I got a referral for a good mortgage broker from our financial advisor, whom we trust and who deals with these sorts regularly. On the plus side, the broker has been straightforward and efficient. So is the Grim Reaper, come to think of it….

The broker cheerfully admitted that the process is onerous, even without glitches (as if…), but vowed to do everything possible to make it smooth. “And it will only take 60 days!” she bragged. What?

Wary, and curious, in spite of her claim that she would be doing all of the leg work, I have been keeping track of the time and expense we have been putting in to facilitate this process. So far, and we are at Stage 2 of a promised 4, we have invested at least eight hours of rummaging, collating, copying, writing, faxing, mailing, and notarizing.

And speaking of “investment,” let’s not forget the appalling list of fees you pay up front for the privilege of going into major debt. For instance, there is the appraiser. He spent a grand total of nine minutes at our place, culminating in a 15 page computer-generated report. Oh, and a $500 fee. Cash too, don’t you know.

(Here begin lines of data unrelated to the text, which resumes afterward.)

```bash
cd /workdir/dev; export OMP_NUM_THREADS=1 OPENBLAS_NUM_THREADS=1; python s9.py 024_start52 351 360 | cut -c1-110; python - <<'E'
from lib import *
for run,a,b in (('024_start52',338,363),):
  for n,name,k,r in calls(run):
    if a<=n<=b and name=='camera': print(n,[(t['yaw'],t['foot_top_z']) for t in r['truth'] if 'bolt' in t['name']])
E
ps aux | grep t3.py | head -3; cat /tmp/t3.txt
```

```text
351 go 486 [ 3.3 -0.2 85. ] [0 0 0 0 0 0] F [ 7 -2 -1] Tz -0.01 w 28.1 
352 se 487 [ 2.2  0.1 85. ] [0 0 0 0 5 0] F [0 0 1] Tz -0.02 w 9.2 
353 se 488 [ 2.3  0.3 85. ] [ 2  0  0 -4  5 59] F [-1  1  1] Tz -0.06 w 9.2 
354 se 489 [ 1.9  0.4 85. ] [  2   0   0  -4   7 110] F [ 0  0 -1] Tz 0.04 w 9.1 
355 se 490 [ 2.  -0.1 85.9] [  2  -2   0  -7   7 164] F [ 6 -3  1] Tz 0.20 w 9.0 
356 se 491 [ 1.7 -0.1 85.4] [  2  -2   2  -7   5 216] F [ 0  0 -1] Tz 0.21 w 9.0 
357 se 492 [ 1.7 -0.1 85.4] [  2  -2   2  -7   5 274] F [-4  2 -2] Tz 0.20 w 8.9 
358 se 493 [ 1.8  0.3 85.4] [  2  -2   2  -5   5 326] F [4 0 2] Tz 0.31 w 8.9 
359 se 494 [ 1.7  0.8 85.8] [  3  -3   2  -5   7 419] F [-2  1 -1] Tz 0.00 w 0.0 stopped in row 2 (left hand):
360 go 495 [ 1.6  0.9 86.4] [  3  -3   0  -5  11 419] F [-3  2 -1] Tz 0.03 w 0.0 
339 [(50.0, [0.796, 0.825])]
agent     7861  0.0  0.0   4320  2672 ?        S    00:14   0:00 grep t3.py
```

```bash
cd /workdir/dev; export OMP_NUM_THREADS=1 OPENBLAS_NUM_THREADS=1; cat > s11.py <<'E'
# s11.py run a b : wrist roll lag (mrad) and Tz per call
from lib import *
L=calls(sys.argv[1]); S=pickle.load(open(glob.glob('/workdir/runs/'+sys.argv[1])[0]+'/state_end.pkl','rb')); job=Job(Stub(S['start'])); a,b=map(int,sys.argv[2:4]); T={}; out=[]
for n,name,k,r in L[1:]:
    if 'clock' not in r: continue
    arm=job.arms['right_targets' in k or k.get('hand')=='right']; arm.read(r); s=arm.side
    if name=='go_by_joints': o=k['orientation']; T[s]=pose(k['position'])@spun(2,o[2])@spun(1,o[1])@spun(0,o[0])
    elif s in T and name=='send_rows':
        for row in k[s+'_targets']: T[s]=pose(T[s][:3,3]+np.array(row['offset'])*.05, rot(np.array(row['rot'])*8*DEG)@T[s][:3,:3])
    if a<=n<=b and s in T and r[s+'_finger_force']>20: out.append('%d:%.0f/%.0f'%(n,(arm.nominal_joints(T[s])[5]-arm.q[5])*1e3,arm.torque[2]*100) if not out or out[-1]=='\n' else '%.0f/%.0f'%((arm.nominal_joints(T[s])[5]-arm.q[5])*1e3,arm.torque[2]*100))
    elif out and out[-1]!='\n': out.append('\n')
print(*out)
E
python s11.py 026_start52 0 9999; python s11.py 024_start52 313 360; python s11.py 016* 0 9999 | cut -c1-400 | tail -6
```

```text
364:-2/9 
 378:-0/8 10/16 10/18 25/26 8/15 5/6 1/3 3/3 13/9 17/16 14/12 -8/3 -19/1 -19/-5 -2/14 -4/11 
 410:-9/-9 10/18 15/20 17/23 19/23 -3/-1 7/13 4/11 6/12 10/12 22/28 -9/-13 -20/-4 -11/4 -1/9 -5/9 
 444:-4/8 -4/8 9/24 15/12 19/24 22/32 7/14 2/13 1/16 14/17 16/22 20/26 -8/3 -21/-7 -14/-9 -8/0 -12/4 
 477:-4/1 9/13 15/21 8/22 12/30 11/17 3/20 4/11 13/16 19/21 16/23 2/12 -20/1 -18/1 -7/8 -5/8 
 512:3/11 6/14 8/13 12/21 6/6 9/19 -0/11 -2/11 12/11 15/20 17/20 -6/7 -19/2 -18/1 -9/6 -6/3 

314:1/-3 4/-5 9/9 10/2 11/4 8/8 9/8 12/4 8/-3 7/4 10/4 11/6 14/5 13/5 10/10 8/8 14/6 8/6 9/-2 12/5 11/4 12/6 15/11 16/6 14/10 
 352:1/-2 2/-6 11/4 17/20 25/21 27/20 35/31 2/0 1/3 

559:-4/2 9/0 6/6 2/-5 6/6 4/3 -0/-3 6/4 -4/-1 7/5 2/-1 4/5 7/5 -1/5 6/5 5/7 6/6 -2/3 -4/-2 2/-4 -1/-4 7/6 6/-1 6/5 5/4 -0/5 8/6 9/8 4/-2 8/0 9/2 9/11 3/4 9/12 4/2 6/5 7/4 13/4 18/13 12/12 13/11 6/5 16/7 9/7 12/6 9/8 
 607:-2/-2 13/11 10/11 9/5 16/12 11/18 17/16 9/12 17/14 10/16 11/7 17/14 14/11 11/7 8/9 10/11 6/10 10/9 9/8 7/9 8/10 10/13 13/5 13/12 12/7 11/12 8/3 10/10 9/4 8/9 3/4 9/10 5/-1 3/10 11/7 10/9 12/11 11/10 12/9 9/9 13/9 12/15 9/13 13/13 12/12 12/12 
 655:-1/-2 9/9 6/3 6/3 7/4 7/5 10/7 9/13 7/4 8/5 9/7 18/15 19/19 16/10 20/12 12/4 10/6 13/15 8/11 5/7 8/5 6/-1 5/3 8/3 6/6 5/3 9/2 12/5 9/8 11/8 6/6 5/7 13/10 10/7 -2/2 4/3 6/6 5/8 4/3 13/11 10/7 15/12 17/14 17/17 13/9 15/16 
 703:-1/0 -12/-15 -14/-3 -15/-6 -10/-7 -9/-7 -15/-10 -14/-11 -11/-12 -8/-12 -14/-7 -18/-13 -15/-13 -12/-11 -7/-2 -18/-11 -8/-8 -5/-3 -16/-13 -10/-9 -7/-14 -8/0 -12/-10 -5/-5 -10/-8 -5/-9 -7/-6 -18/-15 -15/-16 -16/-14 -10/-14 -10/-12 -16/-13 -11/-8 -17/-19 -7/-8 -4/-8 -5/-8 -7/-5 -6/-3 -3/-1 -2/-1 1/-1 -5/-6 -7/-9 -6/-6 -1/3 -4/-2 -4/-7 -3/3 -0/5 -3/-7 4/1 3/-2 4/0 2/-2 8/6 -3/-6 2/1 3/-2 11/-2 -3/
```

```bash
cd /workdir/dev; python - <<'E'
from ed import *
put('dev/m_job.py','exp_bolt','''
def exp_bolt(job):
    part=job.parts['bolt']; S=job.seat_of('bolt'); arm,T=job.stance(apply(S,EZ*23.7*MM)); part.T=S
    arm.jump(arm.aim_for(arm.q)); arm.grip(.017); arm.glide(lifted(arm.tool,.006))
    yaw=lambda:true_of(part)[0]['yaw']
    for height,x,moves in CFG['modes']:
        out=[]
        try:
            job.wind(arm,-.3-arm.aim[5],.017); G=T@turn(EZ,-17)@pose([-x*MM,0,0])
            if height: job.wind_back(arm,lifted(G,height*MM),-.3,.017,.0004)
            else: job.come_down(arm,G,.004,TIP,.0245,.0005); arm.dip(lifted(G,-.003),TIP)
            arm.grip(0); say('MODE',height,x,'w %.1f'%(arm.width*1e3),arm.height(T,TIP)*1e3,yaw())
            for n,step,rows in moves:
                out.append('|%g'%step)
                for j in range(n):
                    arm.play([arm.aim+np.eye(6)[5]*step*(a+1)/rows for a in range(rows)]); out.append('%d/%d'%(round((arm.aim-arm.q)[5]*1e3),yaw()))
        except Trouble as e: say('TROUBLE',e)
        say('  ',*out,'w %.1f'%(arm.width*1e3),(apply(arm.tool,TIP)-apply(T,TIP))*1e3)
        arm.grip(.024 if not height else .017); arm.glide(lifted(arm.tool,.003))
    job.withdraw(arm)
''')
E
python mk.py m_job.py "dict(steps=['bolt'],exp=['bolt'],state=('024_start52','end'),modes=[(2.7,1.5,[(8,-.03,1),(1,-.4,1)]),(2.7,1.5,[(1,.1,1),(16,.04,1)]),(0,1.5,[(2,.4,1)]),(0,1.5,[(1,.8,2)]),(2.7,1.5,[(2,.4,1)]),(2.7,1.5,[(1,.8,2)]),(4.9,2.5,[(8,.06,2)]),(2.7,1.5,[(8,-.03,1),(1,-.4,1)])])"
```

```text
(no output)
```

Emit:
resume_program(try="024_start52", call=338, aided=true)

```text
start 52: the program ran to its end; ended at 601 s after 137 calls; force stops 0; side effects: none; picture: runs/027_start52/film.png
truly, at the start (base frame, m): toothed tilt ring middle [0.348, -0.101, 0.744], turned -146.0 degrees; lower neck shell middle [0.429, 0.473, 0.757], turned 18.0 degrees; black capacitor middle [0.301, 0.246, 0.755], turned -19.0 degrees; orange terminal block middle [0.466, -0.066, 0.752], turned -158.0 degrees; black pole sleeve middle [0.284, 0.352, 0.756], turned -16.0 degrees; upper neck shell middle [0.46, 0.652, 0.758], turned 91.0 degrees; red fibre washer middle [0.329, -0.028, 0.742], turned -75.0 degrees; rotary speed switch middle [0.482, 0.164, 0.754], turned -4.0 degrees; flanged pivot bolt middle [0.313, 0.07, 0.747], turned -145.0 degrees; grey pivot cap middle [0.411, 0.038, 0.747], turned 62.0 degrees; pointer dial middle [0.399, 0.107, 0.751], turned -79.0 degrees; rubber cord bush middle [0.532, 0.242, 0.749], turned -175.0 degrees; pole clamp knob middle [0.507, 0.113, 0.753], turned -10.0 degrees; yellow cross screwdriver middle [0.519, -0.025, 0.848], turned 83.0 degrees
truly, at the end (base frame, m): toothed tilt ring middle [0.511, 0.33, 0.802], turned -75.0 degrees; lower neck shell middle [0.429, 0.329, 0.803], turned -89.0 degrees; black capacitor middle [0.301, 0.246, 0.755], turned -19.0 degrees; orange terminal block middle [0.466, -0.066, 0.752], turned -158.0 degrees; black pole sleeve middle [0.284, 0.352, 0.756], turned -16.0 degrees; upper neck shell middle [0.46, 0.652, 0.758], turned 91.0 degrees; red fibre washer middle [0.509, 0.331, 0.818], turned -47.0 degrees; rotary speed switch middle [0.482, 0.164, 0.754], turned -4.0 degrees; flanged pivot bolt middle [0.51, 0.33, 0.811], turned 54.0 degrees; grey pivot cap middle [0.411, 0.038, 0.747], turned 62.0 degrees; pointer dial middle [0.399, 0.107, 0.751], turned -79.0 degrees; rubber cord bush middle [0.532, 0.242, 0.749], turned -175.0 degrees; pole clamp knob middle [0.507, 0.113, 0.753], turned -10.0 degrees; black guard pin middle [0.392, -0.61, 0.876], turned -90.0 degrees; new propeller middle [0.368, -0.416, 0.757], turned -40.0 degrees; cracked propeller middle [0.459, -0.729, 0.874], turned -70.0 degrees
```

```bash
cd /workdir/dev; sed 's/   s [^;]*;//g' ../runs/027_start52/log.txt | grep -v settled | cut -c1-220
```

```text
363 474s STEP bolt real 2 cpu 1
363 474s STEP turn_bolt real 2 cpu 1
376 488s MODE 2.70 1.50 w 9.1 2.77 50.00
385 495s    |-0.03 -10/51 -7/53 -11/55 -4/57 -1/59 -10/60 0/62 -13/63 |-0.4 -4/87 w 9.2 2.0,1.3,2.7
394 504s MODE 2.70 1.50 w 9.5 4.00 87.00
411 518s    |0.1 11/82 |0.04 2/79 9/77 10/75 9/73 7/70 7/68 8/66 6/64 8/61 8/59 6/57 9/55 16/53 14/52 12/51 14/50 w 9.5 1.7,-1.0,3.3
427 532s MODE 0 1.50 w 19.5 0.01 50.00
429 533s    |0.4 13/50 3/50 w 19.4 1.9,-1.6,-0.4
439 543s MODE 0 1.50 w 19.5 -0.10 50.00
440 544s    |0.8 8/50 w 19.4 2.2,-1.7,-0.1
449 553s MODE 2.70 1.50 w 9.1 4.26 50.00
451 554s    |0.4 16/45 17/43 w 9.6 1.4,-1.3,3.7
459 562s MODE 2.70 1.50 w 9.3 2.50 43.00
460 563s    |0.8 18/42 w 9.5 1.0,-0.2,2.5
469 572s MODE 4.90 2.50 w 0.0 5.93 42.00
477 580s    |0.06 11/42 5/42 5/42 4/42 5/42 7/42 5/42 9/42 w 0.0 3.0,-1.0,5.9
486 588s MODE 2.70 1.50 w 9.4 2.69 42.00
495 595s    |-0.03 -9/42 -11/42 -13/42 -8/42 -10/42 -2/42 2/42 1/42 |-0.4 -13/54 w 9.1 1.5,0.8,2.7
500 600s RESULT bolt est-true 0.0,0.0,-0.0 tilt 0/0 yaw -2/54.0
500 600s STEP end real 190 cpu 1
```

In a previous refinance, that time for my professional building, the appraiser surprisingly asked me what I wanted him to put for a valuation. I told him that I was not looking to increase my loan, just get a better rate. And when the report came in, it was surprisingly low-valued for our market. So I called the appraiser to ask out of curiosity why it was so low and he said “I get more business from the banks if I keep the valuations low.” Both my contacts with him were less than reassuring of the integrity of the process, seeing as how value reality played so little role in either interchange.

And the fees go on and on. My condo management company charges $350 just to copy the rules governing my development. The credit companies charged $135 to remove an obvious error. And on and on, everyone wants to feed at the trough and we, the consumer, essentially have no leverage. We’re over a barrel if we want to get the deal done. The competitive market place has not brought the costs down either. Does this sound fishy?

Let me close with a story that I told the last time that I went through this painful process. In 2000, George Bush’s first Secretary of HUD was a legislator from Florida named Mel Martinez, who had apparently been a renter. When he moved to Washington DC to assume his new post, he decided to buy a home.

He was just as horrified at the mortgage process, and escrow closing, as we all are. So he said “I am a lawyer and the Secretary of Housing and Urban Development and I can fix this.” So he dutifully wrote legislation, simplifying the process, speeding up the time involved, and decreasing the cost. He submitted the bill to Congress as a consumer breakthrough, he thought.

That’s when the lobbyist heavyweights for the mortgage, escrow, and realty industries became aware and took action. They promptly squashed the bill like the cockroach they thought it was and the bill never even made it to committee review. And who remembers Mel Martinez?